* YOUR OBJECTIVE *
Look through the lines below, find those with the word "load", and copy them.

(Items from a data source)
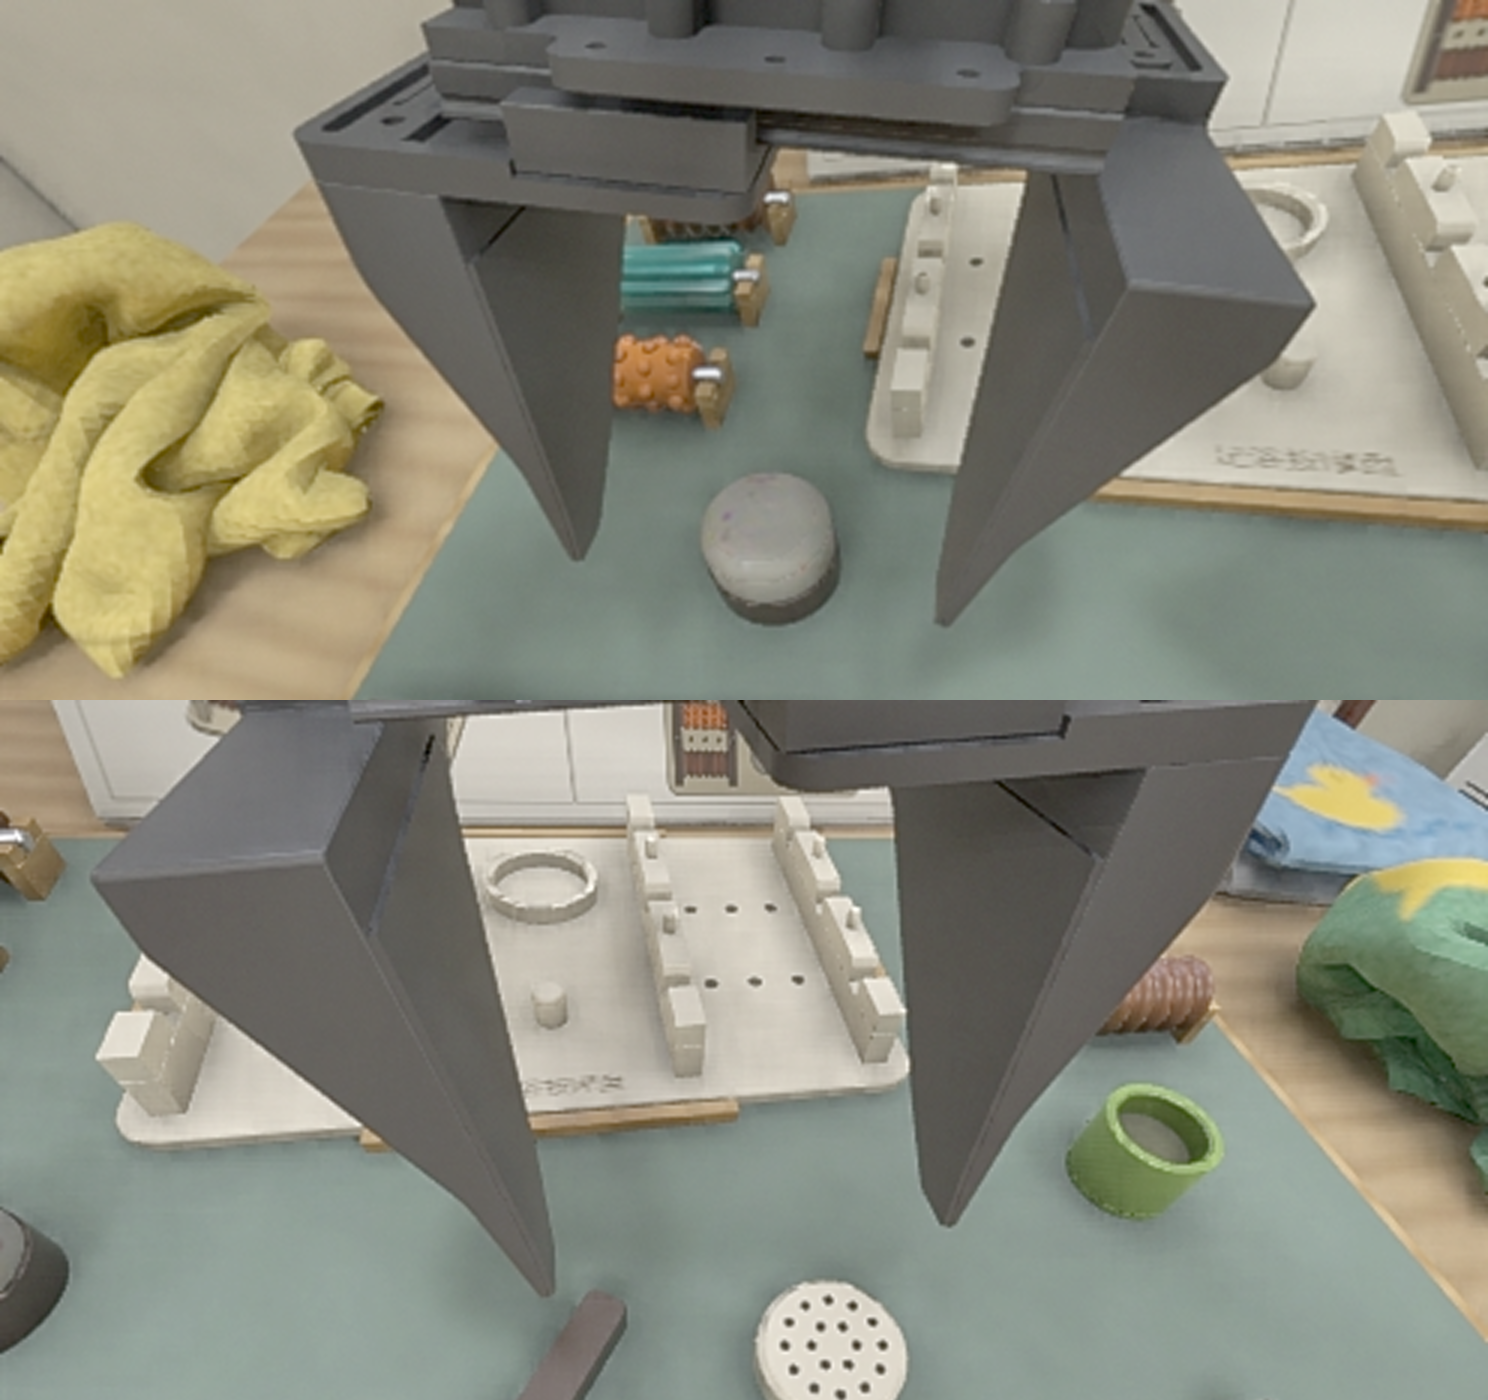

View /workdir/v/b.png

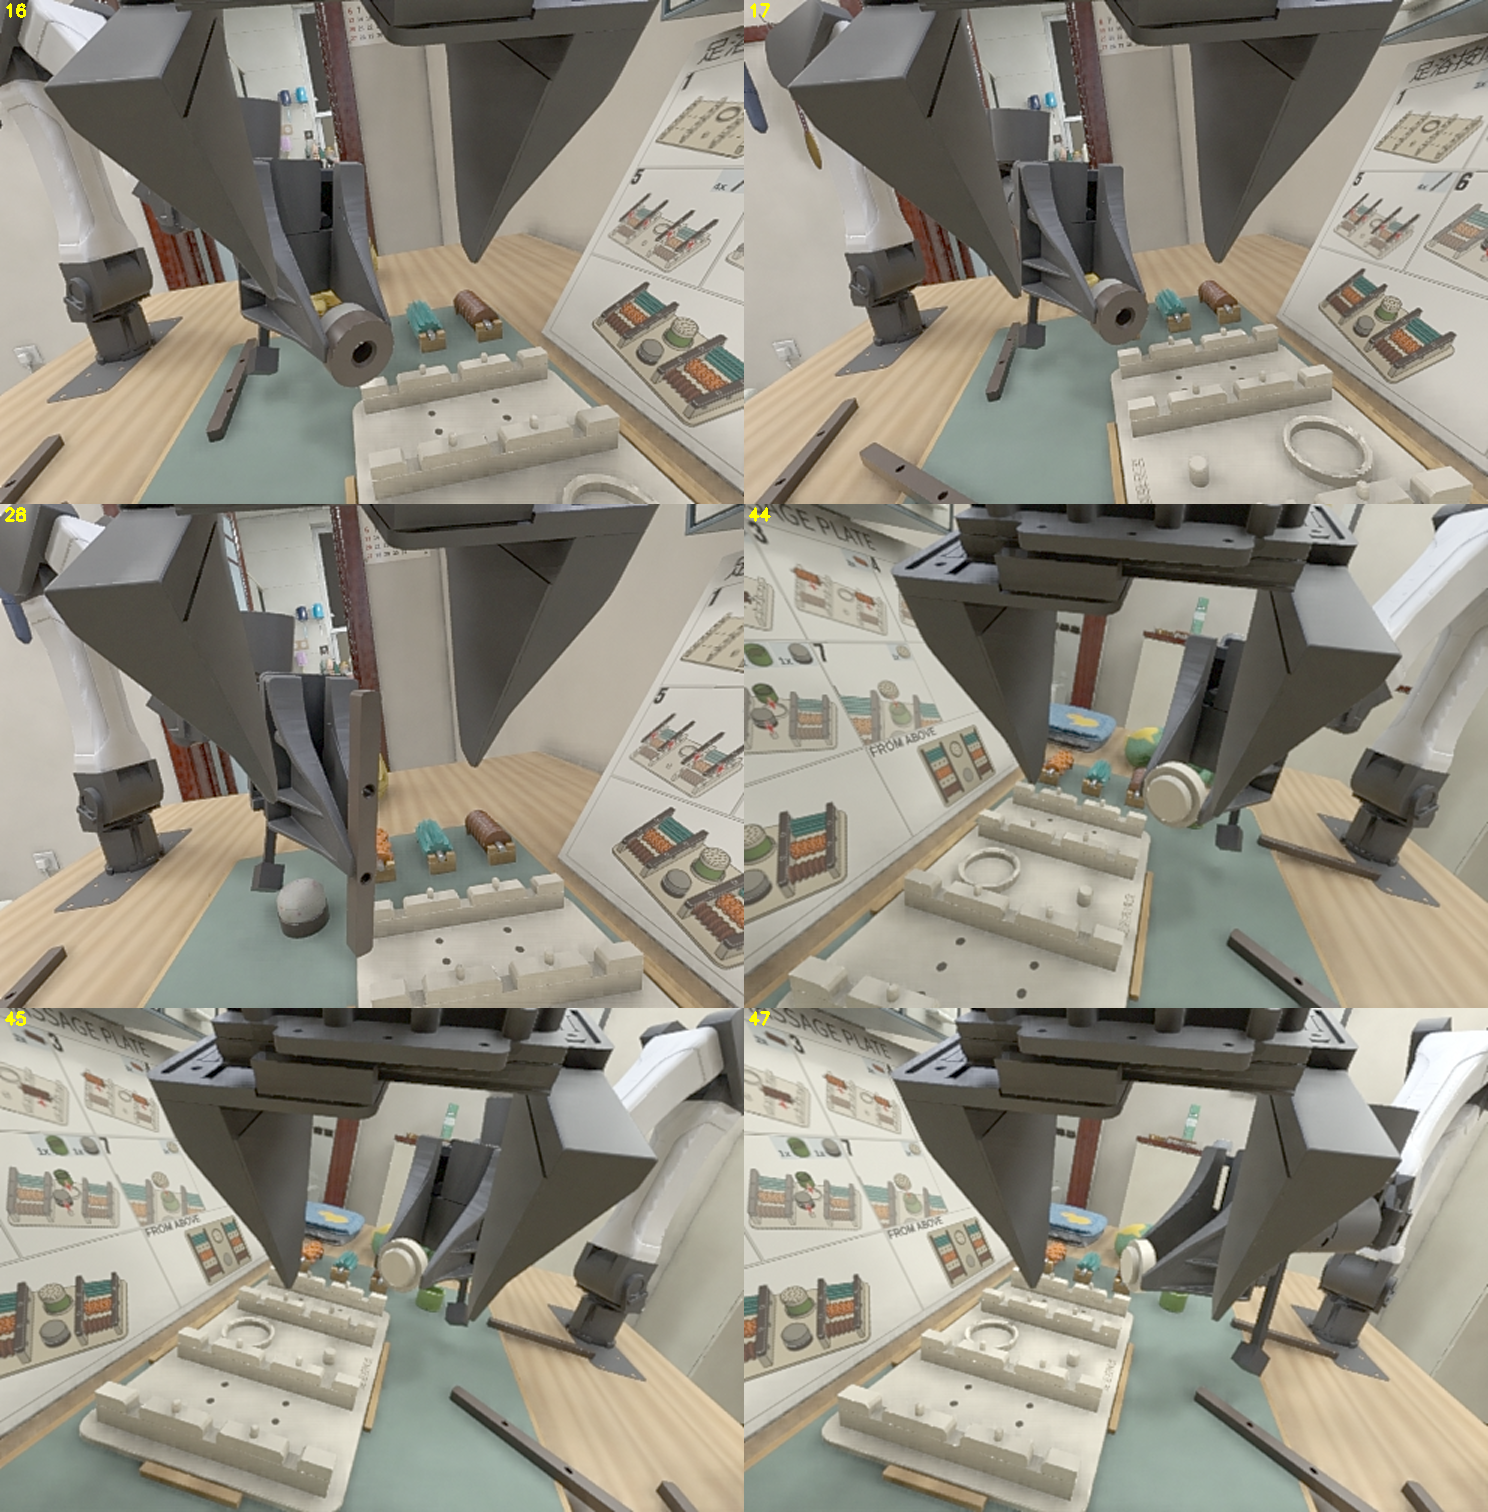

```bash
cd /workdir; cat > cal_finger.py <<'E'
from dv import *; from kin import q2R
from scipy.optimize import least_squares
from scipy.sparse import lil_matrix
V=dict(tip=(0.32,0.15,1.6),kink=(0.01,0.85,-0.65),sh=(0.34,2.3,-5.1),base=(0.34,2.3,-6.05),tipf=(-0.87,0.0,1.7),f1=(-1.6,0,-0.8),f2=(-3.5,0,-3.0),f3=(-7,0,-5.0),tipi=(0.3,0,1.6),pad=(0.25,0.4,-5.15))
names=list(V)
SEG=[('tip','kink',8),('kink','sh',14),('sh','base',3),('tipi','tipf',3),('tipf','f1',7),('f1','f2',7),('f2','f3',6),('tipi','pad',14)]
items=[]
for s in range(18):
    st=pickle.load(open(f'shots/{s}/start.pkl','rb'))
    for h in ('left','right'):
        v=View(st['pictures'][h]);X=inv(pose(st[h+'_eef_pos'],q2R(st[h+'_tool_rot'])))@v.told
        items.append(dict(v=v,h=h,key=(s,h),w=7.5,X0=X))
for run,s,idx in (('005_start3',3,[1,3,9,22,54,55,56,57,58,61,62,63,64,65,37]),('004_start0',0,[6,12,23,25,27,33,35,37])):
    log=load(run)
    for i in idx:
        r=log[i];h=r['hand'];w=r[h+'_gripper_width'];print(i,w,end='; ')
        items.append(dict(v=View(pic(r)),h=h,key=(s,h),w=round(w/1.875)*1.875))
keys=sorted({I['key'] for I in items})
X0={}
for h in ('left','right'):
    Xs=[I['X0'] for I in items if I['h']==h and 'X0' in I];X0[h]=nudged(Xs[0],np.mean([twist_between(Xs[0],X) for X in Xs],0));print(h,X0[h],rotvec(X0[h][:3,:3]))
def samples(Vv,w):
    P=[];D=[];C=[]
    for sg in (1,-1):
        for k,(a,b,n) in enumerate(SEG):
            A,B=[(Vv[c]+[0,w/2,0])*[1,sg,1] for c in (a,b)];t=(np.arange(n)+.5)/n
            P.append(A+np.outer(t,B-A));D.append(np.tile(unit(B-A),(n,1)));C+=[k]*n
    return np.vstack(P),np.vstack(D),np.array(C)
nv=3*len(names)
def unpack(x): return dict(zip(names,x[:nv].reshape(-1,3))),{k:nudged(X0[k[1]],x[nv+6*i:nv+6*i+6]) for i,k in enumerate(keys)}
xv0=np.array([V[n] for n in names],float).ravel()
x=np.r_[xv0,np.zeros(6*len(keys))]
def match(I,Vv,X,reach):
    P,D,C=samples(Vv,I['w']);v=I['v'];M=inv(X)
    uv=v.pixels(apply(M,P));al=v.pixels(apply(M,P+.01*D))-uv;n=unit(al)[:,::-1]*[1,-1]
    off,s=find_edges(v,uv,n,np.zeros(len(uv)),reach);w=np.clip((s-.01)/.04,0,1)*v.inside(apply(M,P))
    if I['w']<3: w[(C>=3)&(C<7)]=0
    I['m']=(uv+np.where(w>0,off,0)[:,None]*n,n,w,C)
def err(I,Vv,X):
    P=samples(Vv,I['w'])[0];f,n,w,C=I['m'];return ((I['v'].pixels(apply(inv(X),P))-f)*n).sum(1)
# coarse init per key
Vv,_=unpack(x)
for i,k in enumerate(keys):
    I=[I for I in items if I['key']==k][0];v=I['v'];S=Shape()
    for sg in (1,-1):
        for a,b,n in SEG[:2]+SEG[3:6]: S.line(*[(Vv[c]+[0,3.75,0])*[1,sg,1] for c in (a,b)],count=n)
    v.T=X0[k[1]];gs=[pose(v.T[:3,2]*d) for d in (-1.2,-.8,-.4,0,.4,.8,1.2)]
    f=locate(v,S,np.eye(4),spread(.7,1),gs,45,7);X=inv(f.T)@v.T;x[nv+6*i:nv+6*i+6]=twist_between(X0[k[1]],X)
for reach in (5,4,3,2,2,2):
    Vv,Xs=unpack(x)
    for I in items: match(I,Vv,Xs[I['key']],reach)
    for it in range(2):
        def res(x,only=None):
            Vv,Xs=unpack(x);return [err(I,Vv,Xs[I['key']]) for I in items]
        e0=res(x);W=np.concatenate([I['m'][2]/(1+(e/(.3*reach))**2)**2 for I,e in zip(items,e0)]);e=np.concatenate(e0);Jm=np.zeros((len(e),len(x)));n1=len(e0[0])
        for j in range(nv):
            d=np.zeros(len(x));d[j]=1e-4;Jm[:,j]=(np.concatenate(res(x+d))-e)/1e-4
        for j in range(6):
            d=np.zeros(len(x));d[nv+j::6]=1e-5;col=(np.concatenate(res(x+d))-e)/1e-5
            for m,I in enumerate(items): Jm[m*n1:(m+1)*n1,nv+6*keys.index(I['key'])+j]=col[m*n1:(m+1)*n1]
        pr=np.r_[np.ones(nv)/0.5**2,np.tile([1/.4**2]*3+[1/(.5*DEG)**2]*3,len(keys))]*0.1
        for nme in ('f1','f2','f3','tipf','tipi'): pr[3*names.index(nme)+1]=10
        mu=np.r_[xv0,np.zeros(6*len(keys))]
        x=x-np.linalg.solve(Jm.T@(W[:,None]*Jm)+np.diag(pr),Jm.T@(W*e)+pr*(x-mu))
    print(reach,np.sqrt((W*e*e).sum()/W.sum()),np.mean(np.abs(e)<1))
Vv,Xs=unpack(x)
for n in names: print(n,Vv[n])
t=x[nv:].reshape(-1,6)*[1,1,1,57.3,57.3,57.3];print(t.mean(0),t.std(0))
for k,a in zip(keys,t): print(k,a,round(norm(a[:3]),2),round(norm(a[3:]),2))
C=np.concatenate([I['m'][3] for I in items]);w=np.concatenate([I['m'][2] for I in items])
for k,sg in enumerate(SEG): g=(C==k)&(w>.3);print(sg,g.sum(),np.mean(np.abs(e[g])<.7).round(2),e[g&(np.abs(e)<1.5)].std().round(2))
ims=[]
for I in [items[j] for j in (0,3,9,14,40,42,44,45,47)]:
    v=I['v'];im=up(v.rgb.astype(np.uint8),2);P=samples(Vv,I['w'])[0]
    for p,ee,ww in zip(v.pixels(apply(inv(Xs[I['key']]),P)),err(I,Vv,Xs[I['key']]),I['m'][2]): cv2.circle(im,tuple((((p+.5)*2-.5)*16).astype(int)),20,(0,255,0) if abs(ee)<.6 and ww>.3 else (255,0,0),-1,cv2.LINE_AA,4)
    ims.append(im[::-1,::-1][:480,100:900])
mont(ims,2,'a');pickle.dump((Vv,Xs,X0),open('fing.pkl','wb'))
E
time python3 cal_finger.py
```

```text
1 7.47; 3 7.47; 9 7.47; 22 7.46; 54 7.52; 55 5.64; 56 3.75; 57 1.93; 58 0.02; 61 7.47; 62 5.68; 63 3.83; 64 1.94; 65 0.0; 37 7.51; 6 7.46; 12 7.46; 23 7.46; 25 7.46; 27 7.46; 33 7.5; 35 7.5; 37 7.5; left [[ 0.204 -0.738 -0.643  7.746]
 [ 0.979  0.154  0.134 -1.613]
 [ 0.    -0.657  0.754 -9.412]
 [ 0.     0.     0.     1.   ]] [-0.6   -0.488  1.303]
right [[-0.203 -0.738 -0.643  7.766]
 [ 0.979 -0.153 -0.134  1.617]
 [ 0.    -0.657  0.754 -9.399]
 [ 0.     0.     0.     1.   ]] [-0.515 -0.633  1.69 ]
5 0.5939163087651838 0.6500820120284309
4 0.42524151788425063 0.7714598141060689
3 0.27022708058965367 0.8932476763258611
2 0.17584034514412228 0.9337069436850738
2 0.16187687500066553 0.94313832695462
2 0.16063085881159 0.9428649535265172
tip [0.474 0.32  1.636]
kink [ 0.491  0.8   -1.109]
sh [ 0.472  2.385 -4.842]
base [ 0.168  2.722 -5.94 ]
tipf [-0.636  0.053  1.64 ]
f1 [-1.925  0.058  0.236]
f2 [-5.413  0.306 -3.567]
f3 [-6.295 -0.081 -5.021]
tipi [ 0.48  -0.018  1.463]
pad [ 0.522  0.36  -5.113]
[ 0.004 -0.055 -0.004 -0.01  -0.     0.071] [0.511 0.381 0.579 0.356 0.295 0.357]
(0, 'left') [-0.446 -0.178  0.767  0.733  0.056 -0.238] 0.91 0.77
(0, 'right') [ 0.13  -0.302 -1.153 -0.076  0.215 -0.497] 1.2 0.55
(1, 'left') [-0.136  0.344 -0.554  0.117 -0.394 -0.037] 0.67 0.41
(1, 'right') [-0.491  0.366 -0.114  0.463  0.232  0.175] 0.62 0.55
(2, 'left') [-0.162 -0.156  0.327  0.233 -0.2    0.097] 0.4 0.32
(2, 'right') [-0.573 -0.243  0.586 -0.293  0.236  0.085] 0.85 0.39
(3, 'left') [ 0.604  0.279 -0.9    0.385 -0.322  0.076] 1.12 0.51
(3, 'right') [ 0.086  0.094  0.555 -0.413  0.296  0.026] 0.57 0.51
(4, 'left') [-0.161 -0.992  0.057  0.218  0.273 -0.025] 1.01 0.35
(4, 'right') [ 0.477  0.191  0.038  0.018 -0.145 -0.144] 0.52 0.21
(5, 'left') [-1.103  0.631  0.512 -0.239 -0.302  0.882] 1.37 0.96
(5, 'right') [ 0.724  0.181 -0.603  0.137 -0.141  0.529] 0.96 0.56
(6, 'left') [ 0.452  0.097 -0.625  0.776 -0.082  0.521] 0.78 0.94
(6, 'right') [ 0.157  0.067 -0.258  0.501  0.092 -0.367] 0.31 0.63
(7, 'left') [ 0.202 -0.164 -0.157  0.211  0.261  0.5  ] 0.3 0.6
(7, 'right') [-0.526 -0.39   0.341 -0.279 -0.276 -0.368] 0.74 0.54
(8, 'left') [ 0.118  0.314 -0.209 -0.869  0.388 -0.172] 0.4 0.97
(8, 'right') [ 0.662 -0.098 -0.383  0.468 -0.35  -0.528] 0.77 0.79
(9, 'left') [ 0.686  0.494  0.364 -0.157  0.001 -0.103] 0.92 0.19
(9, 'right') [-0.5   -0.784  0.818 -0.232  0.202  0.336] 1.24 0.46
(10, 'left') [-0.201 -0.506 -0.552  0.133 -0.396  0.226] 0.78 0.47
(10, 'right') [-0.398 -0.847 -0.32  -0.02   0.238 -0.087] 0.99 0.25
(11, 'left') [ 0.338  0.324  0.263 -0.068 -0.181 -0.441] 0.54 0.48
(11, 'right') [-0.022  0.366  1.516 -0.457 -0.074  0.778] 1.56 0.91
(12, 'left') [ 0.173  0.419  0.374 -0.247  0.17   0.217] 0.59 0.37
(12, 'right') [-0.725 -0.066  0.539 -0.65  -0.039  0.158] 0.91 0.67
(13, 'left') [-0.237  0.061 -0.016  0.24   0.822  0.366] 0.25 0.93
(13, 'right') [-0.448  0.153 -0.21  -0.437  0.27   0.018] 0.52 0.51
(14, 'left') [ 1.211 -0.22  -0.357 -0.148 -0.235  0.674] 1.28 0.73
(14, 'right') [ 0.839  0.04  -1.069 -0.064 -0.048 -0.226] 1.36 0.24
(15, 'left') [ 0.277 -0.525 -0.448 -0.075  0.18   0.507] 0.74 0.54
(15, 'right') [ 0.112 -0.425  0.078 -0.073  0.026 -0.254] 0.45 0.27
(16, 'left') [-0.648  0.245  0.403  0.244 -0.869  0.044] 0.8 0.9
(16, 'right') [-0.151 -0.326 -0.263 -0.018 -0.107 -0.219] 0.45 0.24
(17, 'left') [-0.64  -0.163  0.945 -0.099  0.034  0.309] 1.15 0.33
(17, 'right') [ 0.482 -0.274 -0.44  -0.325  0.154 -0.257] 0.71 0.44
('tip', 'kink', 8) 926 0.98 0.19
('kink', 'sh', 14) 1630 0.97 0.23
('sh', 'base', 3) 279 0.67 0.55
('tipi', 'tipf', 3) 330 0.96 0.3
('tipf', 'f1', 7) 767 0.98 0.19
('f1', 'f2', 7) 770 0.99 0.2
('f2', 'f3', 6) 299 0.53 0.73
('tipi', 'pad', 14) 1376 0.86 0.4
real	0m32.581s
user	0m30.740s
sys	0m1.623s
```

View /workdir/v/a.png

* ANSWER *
    st=pickle.load(open(f'shots/{s}/start.pkl','rb'))
    log=load(run)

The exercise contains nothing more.